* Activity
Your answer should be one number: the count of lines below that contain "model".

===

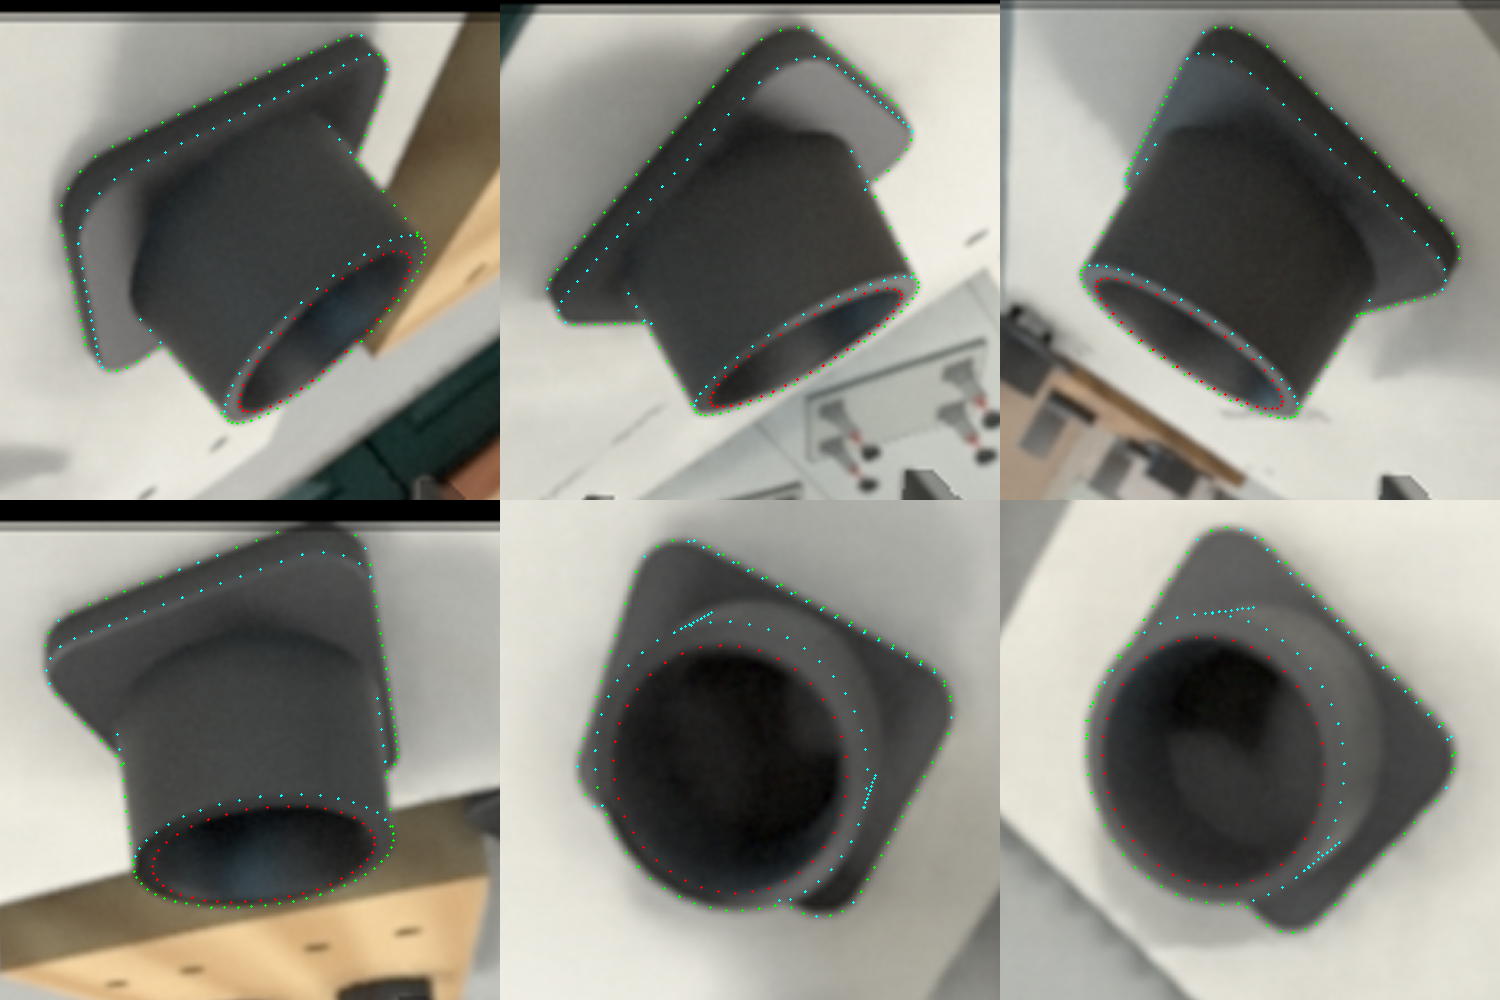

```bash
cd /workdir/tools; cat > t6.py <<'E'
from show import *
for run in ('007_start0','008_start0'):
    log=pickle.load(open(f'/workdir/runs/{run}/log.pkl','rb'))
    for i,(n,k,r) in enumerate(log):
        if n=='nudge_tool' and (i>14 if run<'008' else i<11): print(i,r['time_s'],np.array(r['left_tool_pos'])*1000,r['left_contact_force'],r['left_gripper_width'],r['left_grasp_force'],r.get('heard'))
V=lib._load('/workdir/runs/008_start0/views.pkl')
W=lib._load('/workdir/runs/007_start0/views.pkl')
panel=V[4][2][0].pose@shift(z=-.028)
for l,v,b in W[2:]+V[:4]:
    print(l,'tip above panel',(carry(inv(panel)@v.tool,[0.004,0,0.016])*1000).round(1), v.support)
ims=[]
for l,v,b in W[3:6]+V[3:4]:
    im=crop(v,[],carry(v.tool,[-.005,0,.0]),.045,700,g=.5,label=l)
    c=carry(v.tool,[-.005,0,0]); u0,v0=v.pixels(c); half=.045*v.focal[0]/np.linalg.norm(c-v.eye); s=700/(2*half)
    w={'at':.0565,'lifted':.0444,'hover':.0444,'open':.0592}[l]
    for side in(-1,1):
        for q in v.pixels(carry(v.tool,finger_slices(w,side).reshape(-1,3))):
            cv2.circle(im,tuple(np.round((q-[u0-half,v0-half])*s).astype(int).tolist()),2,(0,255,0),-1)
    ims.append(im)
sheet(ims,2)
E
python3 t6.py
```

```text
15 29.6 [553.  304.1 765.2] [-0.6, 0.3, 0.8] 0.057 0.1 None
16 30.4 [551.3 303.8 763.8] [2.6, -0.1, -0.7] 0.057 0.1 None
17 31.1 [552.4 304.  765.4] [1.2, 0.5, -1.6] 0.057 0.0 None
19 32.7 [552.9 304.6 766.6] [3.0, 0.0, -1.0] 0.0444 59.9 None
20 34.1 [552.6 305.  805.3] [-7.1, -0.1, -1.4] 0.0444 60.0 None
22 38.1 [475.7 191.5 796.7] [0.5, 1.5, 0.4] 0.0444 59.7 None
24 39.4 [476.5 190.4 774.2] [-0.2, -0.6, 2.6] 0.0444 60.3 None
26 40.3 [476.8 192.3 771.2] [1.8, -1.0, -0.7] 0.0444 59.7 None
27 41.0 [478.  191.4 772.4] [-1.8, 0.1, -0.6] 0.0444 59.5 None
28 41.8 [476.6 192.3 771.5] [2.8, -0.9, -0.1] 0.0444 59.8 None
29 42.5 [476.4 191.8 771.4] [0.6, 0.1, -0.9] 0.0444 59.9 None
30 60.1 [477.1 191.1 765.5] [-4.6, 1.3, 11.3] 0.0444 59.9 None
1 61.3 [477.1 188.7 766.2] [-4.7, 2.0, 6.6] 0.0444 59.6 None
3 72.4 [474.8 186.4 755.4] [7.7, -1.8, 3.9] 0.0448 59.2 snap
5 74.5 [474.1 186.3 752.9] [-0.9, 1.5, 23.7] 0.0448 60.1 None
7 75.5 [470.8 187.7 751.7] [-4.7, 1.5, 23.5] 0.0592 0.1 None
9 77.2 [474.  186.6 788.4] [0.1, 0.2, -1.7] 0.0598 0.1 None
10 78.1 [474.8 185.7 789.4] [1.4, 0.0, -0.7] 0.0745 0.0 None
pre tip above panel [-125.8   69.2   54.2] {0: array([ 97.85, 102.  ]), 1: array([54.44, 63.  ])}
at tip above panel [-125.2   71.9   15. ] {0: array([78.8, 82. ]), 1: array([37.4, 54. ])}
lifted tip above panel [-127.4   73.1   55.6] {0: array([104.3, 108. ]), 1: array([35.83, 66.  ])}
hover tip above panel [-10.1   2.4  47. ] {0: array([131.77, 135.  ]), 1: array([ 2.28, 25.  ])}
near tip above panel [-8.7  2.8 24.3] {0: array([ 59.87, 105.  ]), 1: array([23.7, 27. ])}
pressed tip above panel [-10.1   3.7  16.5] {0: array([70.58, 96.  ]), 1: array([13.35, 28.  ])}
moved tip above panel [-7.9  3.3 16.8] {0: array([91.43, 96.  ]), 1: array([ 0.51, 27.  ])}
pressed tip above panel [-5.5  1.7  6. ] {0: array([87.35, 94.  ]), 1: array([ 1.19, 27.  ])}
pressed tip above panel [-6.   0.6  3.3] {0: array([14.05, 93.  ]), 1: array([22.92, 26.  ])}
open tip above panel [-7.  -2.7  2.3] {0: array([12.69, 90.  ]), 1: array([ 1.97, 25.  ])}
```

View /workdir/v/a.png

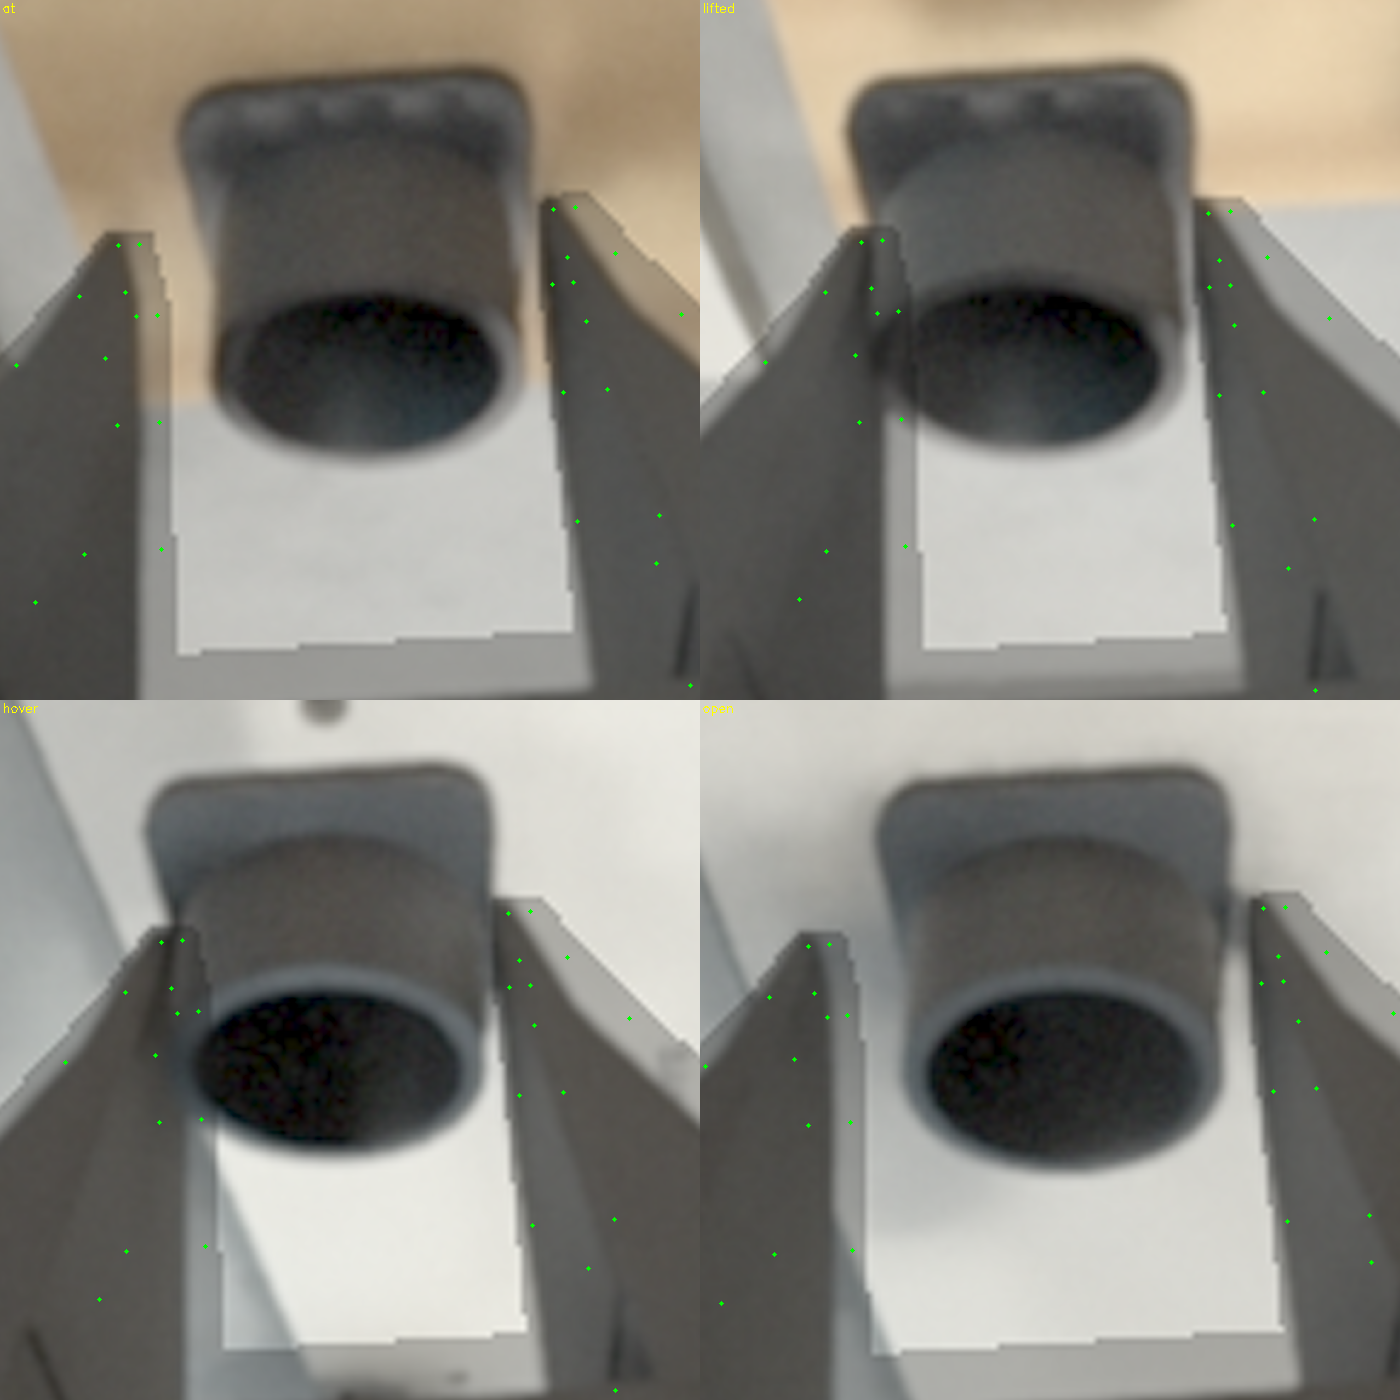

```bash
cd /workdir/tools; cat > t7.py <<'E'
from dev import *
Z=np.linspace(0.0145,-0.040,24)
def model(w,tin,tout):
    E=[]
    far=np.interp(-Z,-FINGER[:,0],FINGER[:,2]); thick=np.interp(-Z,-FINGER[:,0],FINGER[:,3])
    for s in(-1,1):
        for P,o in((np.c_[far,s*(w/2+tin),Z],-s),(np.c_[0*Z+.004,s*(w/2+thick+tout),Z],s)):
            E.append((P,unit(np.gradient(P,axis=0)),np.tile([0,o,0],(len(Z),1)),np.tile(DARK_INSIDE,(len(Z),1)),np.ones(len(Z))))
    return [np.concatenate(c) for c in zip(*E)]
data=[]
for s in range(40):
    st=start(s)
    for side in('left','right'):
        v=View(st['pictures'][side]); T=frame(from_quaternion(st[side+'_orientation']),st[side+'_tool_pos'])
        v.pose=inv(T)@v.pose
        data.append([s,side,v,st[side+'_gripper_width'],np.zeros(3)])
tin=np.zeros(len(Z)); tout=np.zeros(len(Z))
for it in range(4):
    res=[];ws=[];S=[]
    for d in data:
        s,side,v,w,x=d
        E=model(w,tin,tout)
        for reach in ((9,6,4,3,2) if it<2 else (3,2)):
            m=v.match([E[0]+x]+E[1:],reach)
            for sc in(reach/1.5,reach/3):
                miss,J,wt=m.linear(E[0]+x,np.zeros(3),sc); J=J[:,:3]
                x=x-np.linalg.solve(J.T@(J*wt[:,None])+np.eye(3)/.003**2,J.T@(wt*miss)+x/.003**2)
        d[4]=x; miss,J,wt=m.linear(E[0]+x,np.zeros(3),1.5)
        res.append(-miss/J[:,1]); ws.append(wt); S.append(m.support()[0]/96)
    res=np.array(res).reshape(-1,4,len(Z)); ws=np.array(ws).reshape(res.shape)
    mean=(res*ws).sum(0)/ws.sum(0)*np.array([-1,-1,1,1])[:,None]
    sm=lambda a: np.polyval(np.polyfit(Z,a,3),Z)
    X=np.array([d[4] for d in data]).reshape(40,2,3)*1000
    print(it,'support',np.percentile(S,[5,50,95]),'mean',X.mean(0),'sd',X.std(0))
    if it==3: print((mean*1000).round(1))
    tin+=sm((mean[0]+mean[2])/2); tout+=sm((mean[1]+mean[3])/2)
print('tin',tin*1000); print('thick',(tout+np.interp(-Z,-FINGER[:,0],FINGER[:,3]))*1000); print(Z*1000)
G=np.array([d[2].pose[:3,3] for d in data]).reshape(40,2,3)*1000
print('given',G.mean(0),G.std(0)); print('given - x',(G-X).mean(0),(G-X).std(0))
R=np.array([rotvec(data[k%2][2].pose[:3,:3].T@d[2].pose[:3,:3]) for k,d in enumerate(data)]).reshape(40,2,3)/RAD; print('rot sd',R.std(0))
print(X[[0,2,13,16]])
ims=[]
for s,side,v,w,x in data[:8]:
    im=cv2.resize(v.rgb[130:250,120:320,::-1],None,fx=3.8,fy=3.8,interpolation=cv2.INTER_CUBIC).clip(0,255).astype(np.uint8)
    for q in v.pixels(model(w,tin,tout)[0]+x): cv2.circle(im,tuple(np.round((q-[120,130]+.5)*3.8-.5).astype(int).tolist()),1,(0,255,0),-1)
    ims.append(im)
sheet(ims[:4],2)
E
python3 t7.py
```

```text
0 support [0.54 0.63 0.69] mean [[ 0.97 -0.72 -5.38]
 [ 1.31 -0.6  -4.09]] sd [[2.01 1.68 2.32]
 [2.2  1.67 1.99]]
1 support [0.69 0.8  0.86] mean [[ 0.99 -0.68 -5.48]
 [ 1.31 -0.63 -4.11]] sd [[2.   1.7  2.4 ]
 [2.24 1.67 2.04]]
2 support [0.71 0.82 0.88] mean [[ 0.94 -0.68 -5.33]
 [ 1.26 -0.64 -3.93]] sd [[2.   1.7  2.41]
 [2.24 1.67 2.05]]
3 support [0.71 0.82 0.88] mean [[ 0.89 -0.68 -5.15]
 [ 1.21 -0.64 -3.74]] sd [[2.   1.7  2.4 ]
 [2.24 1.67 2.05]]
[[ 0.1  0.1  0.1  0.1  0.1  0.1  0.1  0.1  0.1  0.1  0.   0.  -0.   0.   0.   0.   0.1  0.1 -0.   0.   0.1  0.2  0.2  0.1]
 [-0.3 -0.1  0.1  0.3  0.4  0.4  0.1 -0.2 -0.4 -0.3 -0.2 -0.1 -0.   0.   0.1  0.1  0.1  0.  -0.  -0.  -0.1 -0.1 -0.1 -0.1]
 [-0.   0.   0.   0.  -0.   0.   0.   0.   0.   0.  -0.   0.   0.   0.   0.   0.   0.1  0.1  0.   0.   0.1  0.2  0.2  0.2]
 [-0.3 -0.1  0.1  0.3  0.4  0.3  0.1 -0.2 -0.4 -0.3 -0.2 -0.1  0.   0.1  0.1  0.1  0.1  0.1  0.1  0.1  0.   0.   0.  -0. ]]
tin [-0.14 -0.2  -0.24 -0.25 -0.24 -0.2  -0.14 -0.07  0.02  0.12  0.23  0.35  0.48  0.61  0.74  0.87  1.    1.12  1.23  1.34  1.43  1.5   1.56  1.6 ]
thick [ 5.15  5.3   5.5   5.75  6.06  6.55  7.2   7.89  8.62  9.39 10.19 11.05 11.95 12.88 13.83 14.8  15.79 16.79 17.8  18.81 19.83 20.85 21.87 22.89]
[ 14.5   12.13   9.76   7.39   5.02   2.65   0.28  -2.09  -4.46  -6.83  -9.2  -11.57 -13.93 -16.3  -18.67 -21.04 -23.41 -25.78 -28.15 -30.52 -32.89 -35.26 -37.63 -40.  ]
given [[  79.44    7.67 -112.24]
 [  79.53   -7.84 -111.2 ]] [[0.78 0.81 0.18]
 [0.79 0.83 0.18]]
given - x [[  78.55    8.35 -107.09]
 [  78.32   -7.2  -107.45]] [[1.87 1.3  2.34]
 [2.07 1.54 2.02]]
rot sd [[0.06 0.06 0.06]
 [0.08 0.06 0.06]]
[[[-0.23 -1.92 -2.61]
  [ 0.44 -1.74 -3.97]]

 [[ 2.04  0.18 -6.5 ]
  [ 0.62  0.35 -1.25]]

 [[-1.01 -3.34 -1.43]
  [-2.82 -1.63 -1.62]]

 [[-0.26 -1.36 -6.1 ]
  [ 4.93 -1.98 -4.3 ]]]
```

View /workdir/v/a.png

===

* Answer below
3